Eva Paris-Huesca

Associate Professor of Spanish and
Director of Film Studies Program

Education

  • B.A, Universidad de Valencia, Spain
  • M.A., University of Nebraska
  • Ph.D., University of Massachusetts, Amherst

About

Eva Paris-Huesca completed her doctoral dissertation at the University of Massachusetts-Amherst in Hispanic language and culture and holds a Certificate in Film Studies. She started working at OWU in 2014, she was promoted and granted tenure in 2020 and is currently the director of the Film Studies Program. Her upper level courses and research focus on contemporary Spanish literature and Spanish women´s cinema. Of special interest to her is the study of Spanish crime fiction from the lens of historical memory, gender studies, cultural studies and feminist film theories. She is currently working on her book project, Compromiso, cine y género: Cineastas españolas del nuevo milenio, co-authored with Dr. Dosinda Alvite (Denison University).

Dr. Paris-Huesca regularly teaches introductory and intermediate language & culture courses, including Spanish for the Professions, Artistic Expressions of the Hispanic World and Spanish in the Medical Field, as well as the following upper level and specialized courses:

  • SPAN 367 Spanish culture, literature and Cinema: from XIXth C to the present
  • SPAN 300.10 Femmes Fatales, Murderers and Other Outcasts: Spanish Crime Fiction from its Origins to the Present.
  • SPAN 499 Seminar: Women Behind the Camera: Spanish Cinema Directed by Women
  • SPAN 361 Contemporary Spanish Peninsular Theatre
  • ENG 254 Introductions to Film Analysis
  • SPAN 190.6 Through the Spanish Lens: Contemporary Spanish Society Through Cinema.

In her classes, Dr. Paris-Huesca uses cinema and literature as a pedagogical tool so that learners can place language and culture into context and see the social, political, historical, and cultural complexities and transformations of the Spanish-speaking worlds. She wants her students to question stereotyped perceptions, gain an enduring knowledge of the different existing languages officially spoken in Spain, and have a more profound exposure to diverse cultural viewpoints. Dr. Paris-Huesca subscribes to a holistic means of teaching, in which the student and the professor are both responsible partners for the learning. This view contributes to learning languages as alive and ever evolving structures that are part of our worlds and our experiences. This philosophy of partnership is the thread that runs through the numerous courses she has taught and the various projects that students develop: video essays, short films, and professional portfolios are some examples.
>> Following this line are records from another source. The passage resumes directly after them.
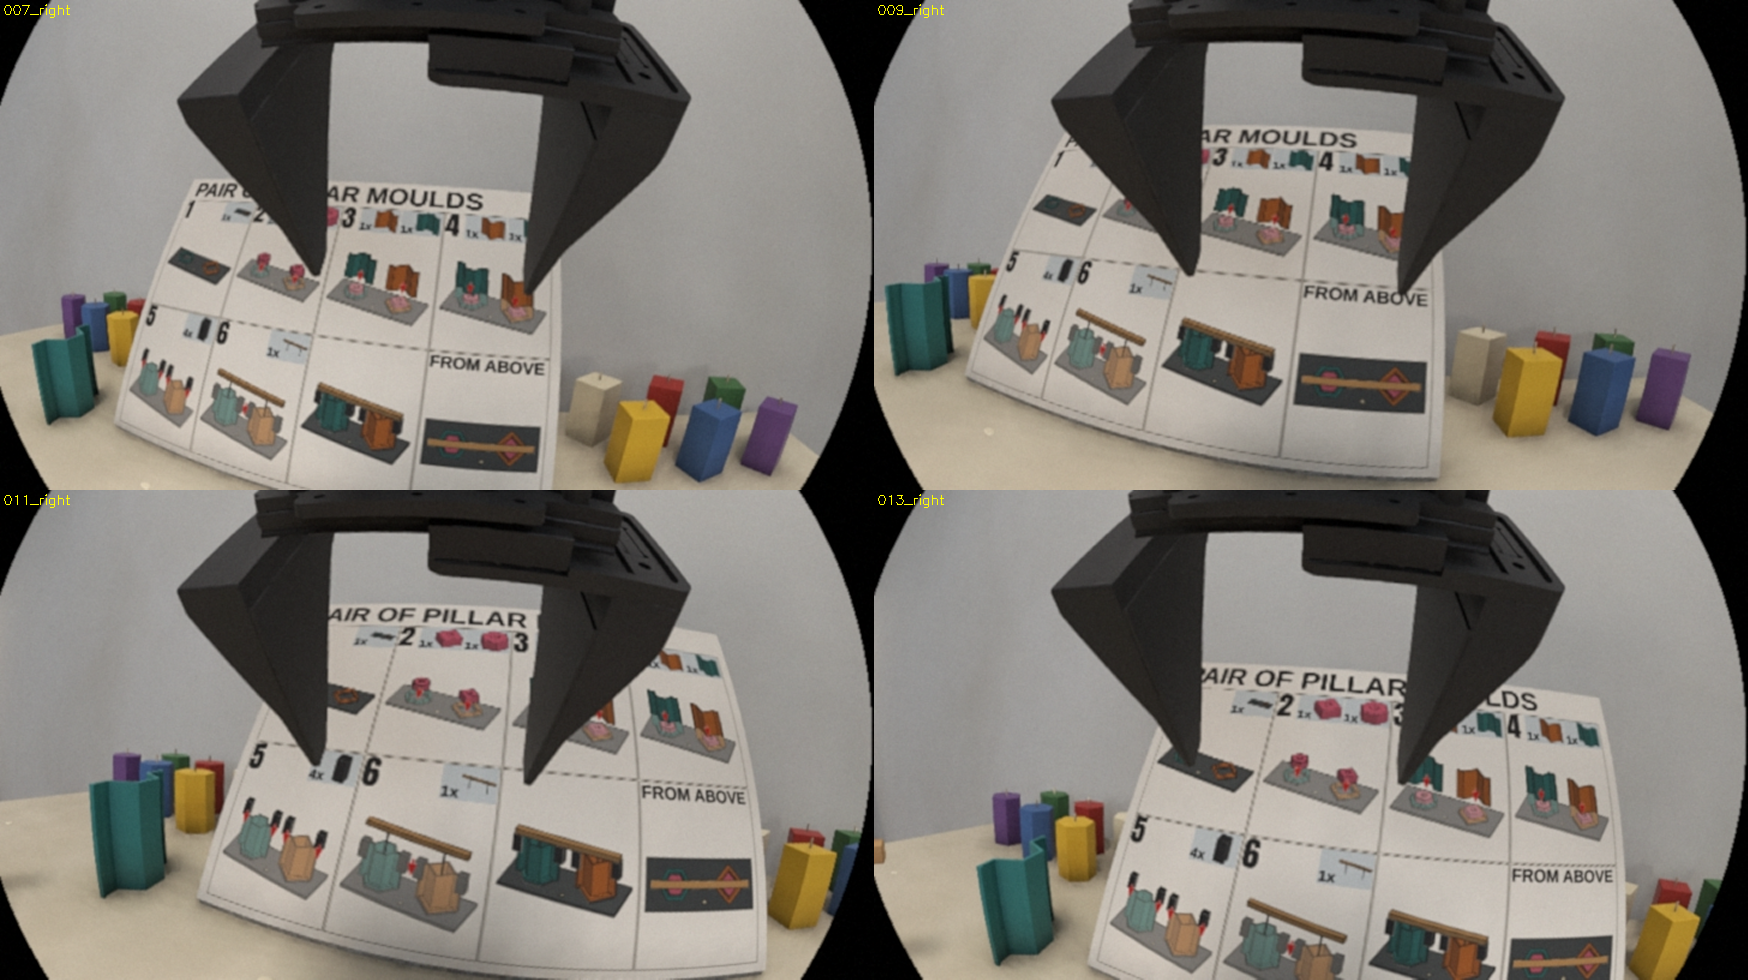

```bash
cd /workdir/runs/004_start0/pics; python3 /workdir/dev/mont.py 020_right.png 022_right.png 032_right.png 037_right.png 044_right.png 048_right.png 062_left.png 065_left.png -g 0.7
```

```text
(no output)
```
Since her arrival at OWU in 2014, she has supervised numerous honors thesis, research grants and other academic projects, and she has been involved in the organization of cultural and academic events on a regular basis, including the annual Hispanic Film Festival. She has travelled with students to Barcelona and the Basque Country through the Spanish Crime Fiction Travel Learning Course and is planning another travel learning course to Spain to complete a portion of the Camino de Santiago with her students.  

Areas of Interest/Expertise

  • Contemporary Spanish Peninsular literatures and cultures
  • Spanish cinema directed by women.
  • Spanish noir and crime fiction of female authorship

Selected Publications

Books

  • Agencia, historia y empoderamiento femenino. Diane Marting, Eva París and Yamile Silva, (Coords. and Eds.) Ministerio de la Mujer, Crítica Dominicana Literaria, Santo Domingo, 2018.

Book Chapters

  • “Este cuerpo es mío: resignificación de la madurez de la mujer en el cine de Pilar Miró y Josefina Molina.” Envejecimientos y cines ibéricos. Barbara Zecchi, Cristina Moreiras-Menor, Pilar Raquel Medina, M. Pilar Rodríguez Pérez (Eds.) Tirant lo Blanch, 2021.
  • “De la urbe mítica a la periferia histórica: la búsqueda de nuevos espacios e identidades ‘glocales’ en la serie literaria de Susana Martín Gijón.” Spanish Women Authors of Serial Crime Fiction: Repeat Offenders in the 21st Century. Inmaculada Pertusa-Seva and Melissa A. Stewart (Eds.) Cambridge Scholars Publishing, 2020.
  • “Reivindicando el cine ginocriminal español: el proyecto pionero de La ciudad perdida de Margarita Alexandre.” Papeles del crimen. Mujeres y violencia en la ficción criminal. María Xesús Lama, Elena Losada, and Dolores Resano (Eds.) Universidad de Barcelona, Spain, 2019.
  • “Ryu se viste para matar: el universo noir de Isabel Coixet.” Tras las lentes de Isabel Coixet. Barbara Zecchi (ed.) University of Zaragoza, Spain, 2018.

Peer Reviewed Journals

  • “Let us not Forget: Female Agency and Historical (Dis)remembering in Patricia Ferreira’s Cinema” Bulletin of Spanish Visual Studies, 2021.